Keywords
subarachnoid hemorrhage - intracranial vasospasm - brain ischemia - angioplasty
Palavras-chave
hemorragia subaracnoidea - vasoespasmo intracraniano - isquemia cerebral - angioplastia
Introduction
Delayed cerebral ischemia (DCI) is an important cause of neurological morbidity in aneurysmal subarachnoid hemorrhage (SAH). The role of angiographic vasospasm (AV) and its contribution to brain injury in this group of patients is controversial.

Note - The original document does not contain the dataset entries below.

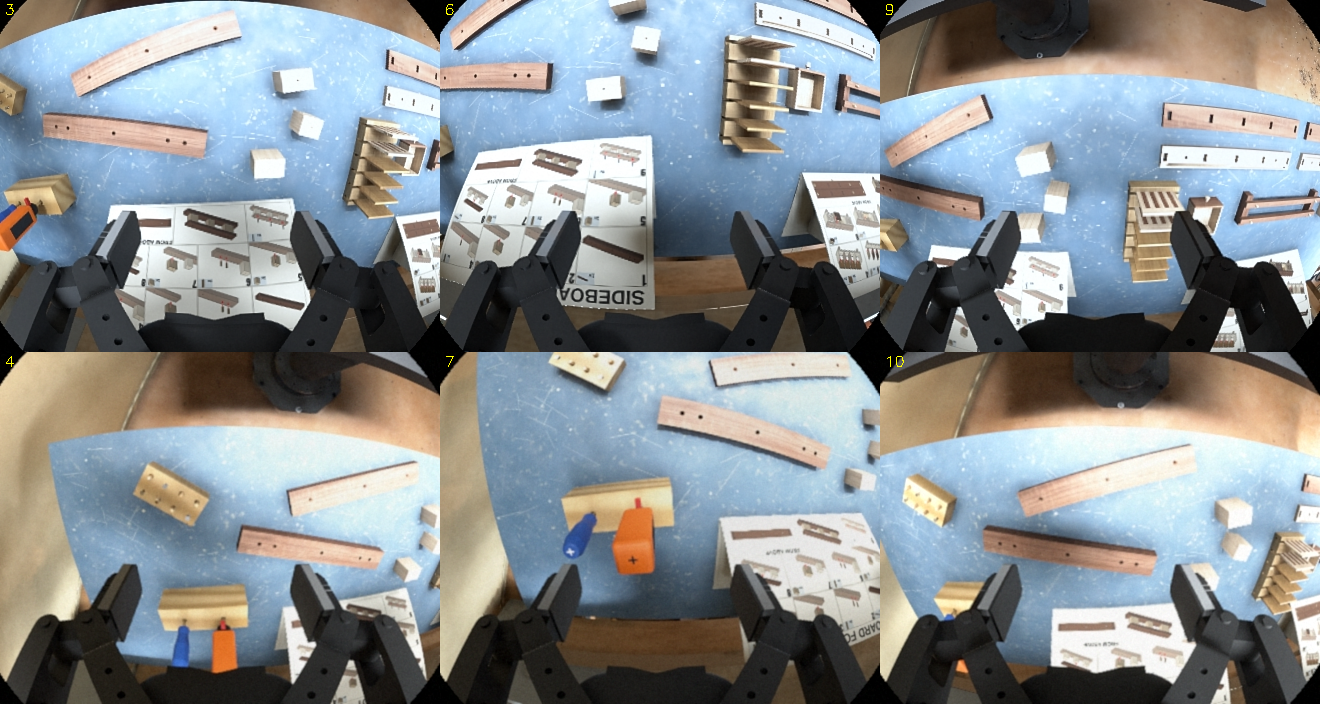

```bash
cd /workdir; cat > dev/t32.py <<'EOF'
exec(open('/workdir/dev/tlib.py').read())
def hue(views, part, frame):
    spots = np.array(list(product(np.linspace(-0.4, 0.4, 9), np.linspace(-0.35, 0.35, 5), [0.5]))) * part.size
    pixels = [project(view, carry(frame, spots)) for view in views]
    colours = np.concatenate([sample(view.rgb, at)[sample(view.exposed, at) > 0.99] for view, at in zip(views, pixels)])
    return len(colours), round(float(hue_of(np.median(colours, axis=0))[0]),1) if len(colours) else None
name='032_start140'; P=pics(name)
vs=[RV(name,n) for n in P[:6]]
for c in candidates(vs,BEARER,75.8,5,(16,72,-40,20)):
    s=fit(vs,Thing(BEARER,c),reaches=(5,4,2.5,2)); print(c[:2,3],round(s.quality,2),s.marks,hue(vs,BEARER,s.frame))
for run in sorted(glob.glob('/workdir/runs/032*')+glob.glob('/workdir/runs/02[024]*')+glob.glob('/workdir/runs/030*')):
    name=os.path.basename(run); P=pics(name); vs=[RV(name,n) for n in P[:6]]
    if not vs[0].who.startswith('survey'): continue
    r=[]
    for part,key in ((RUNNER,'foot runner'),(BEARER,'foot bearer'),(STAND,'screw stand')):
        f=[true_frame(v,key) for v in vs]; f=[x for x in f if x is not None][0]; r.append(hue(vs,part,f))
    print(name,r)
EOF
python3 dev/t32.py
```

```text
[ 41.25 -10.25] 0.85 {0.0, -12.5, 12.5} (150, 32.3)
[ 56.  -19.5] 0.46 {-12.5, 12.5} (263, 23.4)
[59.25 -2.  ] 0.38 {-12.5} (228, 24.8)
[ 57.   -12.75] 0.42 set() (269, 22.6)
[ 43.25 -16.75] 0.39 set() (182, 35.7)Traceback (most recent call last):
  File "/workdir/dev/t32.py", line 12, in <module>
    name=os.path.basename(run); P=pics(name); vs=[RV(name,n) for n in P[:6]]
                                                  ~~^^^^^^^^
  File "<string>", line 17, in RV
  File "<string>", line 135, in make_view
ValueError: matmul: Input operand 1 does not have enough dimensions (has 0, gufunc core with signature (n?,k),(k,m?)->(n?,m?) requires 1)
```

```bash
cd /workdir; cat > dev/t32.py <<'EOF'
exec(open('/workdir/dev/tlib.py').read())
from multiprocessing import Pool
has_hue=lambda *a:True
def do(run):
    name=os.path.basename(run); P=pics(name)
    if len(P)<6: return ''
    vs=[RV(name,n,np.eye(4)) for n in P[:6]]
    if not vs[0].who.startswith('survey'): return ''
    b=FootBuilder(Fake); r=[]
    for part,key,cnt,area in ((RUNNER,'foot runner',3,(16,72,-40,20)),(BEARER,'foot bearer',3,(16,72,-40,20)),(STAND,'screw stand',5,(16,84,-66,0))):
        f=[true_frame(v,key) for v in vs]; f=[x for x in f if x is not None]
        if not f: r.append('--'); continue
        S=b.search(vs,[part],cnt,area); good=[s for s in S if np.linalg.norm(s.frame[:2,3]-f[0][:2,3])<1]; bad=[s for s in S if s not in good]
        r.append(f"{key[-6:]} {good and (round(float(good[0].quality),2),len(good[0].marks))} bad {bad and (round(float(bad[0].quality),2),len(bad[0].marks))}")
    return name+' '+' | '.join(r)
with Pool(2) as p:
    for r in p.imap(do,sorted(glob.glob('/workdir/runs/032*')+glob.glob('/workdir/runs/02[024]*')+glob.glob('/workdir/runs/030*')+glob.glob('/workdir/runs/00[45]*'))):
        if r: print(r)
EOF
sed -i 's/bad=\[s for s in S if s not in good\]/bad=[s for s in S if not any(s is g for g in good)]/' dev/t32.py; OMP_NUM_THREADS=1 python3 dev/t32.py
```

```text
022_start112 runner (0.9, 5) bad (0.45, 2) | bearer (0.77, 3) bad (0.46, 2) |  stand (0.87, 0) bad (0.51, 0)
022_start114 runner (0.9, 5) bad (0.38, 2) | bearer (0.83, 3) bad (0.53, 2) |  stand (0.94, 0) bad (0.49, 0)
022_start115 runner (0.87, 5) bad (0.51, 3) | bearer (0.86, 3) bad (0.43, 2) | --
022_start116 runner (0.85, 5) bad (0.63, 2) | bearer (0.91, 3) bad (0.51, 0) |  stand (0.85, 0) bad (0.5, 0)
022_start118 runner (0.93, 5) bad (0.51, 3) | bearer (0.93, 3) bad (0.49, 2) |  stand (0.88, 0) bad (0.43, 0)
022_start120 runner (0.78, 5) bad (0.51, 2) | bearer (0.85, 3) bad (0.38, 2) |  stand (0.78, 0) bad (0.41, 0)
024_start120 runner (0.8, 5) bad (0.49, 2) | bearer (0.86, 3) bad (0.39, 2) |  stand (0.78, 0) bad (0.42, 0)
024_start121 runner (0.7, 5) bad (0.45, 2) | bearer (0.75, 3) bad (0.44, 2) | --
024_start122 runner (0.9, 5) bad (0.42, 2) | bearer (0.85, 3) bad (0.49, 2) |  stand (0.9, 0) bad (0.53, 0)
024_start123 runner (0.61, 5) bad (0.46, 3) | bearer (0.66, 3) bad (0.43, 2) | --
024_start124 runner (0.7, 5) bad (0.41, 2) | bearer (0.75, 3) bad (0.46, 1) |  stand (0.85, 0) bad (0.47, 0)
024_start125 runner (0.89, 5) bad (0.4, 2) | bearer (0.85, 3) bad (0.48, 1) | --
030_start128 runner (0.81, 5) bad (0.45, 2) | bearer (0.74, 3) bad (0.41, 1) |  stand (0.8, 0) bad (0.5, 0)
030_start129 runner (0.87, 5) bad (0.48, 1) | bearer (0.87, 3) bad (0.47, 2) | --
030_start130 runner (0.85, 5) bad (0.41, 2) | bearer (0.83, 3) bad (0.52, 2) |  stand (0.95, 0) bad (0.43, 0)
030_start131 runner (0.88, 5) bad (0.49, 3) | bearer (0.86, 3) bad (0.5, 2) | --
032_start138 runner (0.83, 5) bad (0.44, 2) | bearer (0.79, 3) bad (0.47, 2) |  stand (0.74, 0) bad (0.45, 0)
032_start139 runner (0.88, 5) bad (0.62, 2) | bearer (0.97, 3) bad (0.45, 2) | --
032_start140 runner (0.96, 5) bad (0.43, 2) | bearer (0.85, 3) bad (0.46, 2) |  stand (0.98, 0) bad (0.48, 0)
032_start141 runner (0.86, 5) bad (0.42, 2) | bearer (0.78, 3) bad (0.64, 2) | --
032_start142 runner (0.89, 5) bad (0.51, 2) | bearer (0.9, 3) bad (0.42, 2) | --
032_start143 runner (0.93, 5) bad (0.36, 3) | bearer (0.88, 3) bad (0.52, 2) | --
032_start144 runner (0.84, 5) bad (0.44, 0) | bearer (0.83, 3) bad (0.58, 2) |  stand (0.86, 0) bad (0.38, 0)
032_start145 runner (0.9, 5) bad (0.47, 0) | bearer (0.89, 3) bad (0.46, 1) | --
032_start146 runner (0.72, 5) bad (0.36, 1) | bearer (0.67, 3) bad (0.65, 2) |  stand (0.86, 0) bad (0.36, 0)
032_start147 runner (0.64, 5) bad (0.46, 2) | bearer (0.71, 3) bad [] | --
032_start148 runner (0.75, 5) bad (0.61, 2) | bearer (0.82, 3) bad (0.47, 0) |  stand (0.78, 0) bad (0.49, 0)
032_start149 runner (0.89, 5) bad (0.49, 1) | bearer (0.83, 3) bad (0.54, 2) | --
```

Angiographic vasospasm is commonly reported in up to 70% of SAH cases, and it is known that only 50% develop neurological deterioration.[1] Clinical presentation of DCI is heterogeneous, in terms of timing of presentation, clinical manifestations, location of spasms in the vasculature,[2] severity of vessel stenosis,[3] and response to treatment. Severe AV is associated with severe ischemia and infarction, but hypoperfusion is also reported in areas without macrovascular vasospasm on computed tomography (CT) perfusion studies.[4]
[5]
Spreading cortical ischemia, microthrombosis, microcirculatory constriction, and genetic polymorphisms[6] are other mechanisms that could explain why patients without significant angiographic vasospasm develop cerebral infarction.[7]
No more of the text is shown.